The p-value for the seeded model is 0.029, which is statistically significant. The p-value for the non-seeded model is 0.318, which is not significant.
The R2 value for the seeded model is 0.393, which suggests that sne accounts for 39.3 percent of rainfall under seeded conditions. The R2 value for the non-seeded model is 0.100, which suggests that sne only accounts for 10 percent of the rainfall under non-seeded conditions.
These results likely tell us that high sne values inhibit/disrupt a storm’s ability to produce rainfall in seeded conditions.
A figure showing the two models was produced.
ggplot(clouds, aes(x=sne, y=rainfall, color=seeding)) +geom_point() +geom_smooth(method=lm, se=FALSE, linewidth=1) +scale_color_manual(values =c("no"="deepskyblue3", "yes"="deeppink3")) +scale_x_continuous(breaks =seq(0,5,by=.5)) +scale_y_continuous(breaks =seq(0,15,by=1)) +labs(title="Rainfall by Suitability Index (sne) for Seeded and Non-Seeded Clouds", x="Suitability Index (SNE)", y="Rainfall (cubic metres times 1e+8)", fill="Seeding")
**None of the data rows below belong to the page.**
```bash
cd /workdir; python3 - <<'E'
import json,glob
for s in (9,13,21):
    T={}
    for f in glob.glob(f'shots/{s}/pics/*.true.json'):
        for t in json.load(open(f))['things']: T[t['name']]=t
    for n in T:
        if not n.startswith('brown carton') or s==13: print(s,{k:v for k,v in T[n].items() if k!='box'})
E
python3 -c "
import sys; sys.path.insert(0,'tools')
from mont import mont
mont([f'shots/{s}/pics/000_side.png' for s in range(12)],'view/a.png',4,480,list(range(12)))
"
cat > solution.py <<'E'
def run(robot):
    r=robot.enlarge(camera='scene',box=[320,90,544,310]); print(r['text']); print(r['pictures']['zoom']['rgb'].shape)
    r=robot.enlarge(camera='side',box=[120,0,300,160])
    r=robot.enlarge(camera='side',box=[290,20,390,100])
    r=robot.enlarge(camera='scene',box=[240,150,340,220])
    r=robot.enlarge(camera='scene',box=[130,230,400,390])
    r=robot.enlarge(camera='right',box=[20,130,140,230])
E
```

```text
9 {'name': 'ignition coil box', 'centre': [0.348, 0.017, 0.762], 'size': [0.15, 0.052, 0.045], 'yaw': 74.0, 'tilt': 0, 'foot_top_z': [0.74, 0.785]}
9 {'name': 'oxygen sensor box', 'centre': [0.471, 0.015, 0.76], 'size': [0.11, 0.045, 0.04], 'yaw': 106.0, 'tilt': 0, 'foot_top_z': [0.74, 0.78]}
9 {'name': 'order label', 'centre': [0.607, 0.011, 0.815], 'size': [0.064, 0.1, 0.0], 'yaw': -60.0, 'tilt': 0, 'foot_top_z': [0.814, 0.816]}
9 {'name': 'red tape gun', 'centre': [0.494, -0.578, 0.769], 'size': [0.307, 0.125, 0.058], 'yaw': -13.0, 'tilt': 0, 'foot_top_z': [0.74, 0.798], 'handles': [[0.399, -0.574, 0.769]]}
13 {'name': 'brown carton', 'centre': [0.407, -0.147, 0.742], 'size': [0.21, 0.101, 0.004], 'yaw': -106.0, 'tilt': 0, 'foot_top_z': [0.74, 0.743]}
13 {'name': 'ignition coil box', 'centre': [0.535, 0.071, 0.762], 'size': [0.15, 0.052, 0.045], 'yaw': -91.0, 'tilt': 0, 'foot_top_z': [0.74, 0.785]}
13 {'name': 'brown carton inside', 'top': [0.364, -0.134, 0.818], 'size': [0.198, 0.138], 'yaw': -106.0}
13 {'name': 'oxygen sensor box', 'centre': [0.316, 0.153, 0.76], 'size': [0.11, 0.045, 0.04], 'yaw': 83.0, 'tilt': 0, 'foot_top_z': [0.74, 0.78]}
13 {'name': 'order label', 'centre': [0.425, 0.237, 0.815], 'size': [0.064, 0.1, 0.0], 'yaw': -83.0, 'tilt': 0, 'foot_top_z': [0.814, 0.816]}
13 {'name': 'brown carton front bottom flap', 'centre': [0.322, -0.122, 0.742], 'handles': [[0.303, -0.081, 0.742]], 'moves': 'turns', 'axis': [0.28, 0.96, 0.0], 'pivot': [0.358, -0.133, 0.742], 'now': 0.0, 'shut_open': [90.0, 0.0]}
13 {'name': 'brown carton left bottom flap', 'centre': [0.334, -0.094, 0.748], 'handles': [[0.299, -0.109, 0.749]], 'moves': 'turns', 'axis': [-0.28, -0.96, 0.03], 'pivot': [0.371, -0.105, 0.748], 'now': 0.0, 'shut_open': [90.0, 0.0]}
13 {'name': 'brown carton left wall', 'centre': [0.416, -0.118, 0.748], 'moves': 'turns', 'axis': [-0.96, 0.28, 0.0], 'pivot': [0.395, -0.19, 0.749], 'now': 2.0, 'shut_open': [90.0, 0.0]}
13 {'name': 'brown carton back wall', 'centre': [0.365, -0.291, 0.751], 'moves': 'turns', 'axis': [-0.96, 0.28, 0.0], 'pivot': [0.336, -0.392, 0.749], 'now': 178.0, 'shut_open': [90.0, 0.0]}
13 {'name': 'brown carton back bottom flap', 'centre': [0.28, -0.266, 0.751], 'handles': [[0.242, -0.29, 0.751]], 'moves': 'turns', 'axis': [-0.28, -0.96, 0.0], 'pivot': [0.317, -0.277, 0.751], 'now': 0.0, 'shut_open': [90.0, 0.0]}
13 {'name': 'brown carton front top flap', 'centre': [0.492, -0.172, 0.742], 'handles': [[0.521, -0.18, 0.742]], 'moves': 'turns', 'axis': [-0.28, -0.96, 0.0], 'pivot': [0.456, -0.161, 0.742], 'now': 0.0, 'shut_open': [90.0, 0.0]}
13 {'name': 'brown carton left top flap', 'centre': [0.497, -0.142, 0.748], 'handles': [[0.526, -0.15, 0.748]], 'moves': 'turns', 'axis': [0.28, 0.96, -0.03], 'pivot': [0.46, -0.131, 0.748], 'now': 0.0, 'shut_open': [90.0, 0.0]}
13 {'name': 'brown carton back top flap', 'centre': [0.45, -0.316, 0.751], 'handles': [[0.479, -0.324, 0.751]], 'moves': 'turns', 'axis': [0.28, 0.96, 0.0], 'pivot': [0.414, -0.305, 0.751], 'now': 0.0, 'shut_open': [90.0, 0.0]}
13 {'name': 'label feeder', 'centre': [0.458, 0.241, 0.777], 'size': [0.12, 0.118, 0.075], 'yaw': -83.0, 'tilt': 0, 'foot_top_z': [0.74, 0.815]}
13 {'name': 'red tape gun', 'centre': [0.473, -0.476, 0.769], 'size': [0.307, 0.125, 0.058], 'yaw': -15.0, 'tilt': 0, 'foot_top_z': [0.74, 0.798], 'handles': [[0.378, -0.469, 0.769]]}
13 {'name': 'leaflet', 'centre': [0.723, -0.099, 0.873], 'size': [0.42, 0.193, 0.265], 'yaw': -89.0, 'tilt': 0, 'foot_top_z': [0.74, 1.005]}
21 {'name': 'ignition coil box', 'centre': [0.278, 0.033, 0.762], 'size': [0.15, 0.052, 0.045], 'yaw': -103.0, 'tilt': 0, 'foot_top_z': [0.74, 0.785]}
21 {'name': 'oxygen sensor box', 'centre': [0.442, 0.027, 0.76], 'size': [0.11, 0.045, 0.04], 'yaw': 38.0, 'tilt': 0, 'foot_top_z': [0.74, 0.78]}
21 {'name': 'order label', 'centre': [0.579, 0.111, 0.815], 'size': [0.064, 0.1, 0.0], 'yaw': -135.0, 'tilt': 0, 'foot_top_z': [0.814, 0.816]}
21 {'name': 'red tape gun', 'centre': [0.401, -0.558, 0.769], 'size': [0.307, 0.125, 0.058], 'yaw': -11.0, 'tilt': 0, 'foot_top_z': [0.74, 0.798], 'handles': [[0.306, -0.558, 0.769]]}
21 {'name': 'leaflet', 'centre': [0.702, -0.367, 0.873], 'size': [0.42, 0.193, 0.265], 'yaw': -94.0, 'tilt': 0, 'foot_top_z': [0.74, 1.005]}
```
`geom_smooth()` using formula = 'y ~ x'
Comparing Slopes
The differences in slope between seeded and non-seeded conditions suggest that Suitability Index values have a much more pronounced negative effect on rainfall in seeded conditions. These results likely tell us that high sne values inhibit/disrupt a storm’s ability to produce rainfall in seeded conditions. These results also suggest that cloud seeding could be counterproductive in conditions where sne values are high.